Baik Pulau Jawa dan Sumatra telah tunduk pada pengaruh budaya yang besar dari sub benua
India selama milenium pertama dan kedua era Masehi. Bukti-bukti paling awal dari pengaruh
Hindu di Jawa dapat ditemukan dalam prasasti abad ke-4 Tarumanagara yang tersebar di
seluruh Jakarta modern dan Bogor. Pada abad ke-6 dan abad ke-7 banyak kerajaan maritim
muncul di Sumatra dan Jawa yang menguasai perairan di Selat Malaka dan berkembang
dengan meningkatnya perdagangan laut antara Tiongkok dan Hindustan dan selewatnya.
Selama periode ini, cendekiawan-cendekiawan dari Hindustan dan Tiongkok mengunjungi
kerajaan-kerajaan maritim tersebut untuk menerjemahkan teks-teks sastra dan agama.

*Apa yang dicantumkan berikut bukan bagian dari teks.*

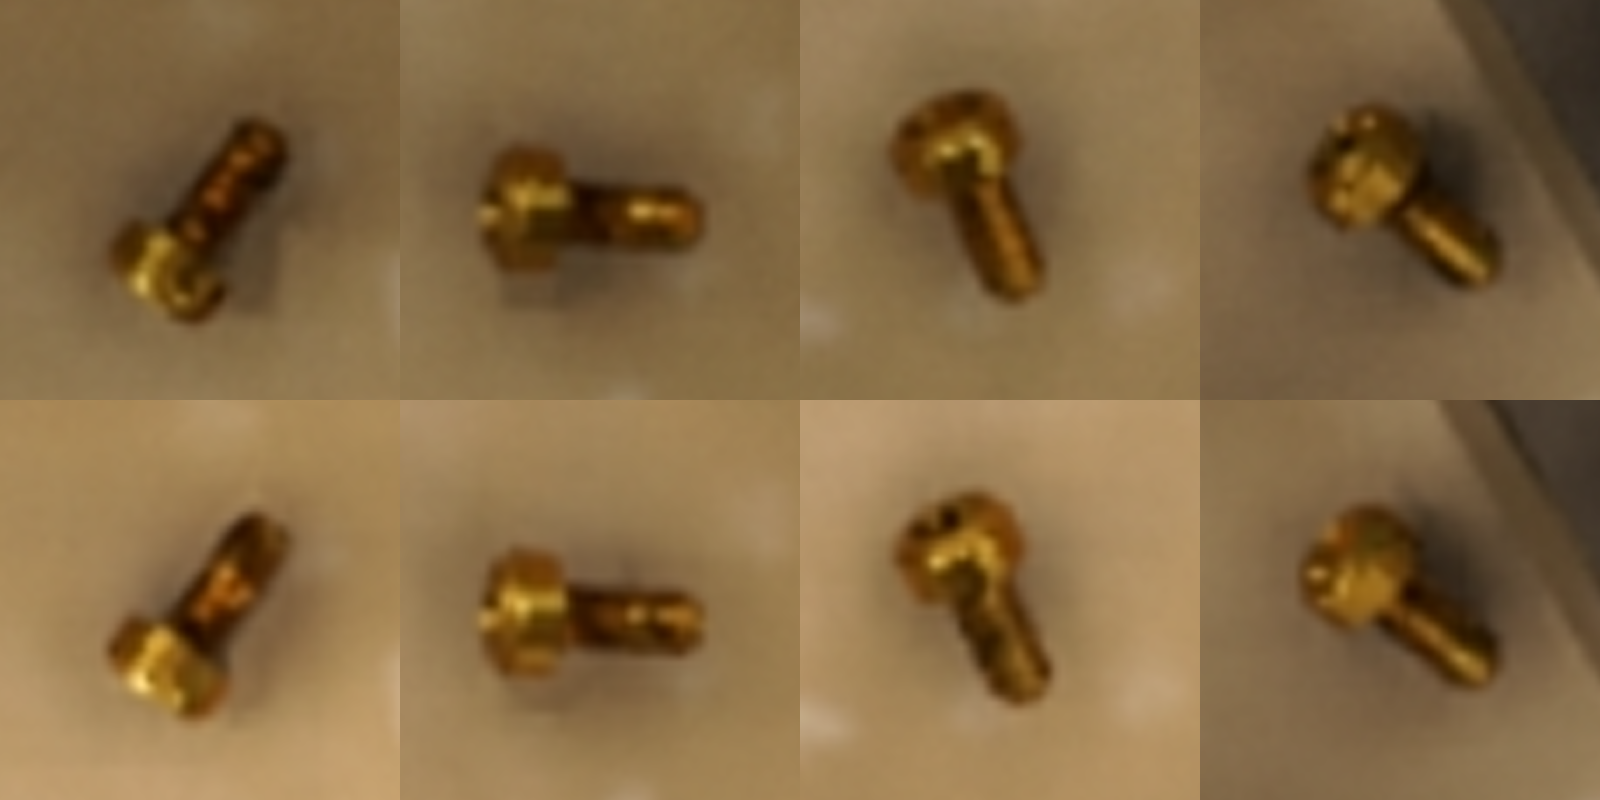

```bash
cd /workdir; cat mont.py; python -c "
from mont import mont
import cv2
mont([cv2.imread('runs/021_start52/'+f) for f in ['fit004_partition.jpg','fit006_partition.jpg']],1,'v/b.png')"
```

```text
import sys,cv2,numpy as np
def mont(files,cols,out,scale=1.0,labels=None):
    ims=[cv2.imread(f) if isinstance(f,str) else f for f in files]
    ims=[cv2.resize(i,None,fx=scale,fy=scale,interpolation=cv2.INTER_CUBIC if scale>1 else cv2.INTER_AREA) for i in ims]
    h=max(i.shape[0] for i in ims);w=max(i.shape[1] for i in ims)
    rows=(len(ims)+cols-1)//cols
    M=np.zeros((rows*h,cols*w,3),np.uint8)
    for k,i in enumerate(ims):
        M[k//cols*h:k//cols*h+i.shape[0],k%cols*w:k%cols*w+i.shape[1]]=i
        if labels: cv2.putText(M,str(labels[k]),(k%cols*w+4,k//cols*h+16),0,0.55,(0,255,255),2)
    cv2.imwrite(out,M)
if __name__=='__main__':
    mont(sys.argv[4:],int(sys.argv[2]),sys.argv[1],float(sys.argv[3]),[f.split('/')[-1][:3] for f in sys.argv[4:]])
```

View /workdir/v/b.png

Dari abad ke-4 sampai abad ke-15 kerajaan Hindu bangkit dan jatuh di Jawa: Tarumanagara,
Kalingga, Medang, Kerajaan Kediri, Kerajaan Sunda, Singhasari dan Majapahit. Era ini
dikenal sebagai Era Klasik Jawa, di mana sastra, seni dan arsitektur Hindu-Buddha
berkembang dan menjadi masuk ke dalam budaya lokal Nusantara di bawah perlindungan
keraton Hindu Jawa. Selama periode ini, banyak kuil Hindu Jawa dibangun, termasuk Candi
Prambanan abad ke-9 di dekat Kota Yogyakarta, yang telah ditetapkan sebagai Situs Warisan
Dunia.

Di antara kerajaan-kerajaan Hindu Jawa, yang paling dianggap penting adalah Majapahit,
yang merupakan kerajaan terbesar dan kerajaan Hindu terakhir yang signifikan dalam sejarah
Indonesia. Majapahit berpusat di Jawa Timur, memerintah sebagian besar dari apa yang
sekarang merupakan Indonesia modern dari sana. Sisa-sisa kerajaan Majapahit bergeser ke
Bali pada abad ke-16 setelah dihancurkan oleh negara-negara Islam di wilayah pesisir
Jawa.[7]

Hindu Jawa telah memiliki dampak yang signifikan dan meninggalkan jejak yang jelas dalam
seni dan budaya suku Jawa. Pertunjukan wayang serta tarian Wayang Wong dan tarian klasik
Jawa lainnya yang berasal dari epos Hindu Ramayana dan Mahabharata. Meskipun
mayoritas orang Jawa sekarang mengidentifikasikan diri sebagai Muslim, bentuk seni Hindu
Jawa tersebut masih bertahan. Hindu Jawa telah bertahan dalam berbagai tingkat dan bentuk
di Jawa; dalam beberapa tahun terakhir, konversi ke agama Hindu telah meningkat, terutama
di daerah yang mengelilingi sebuah situs besar agama Hindu Jawa, seperti wilayah Klaten di
dekat Candi Prambanan. Kelompok etnis suku adat tertentu, seperti suku Tengger dan suku
Osing, juga terkait dengan tradisi keagamaan Hindu Jawa.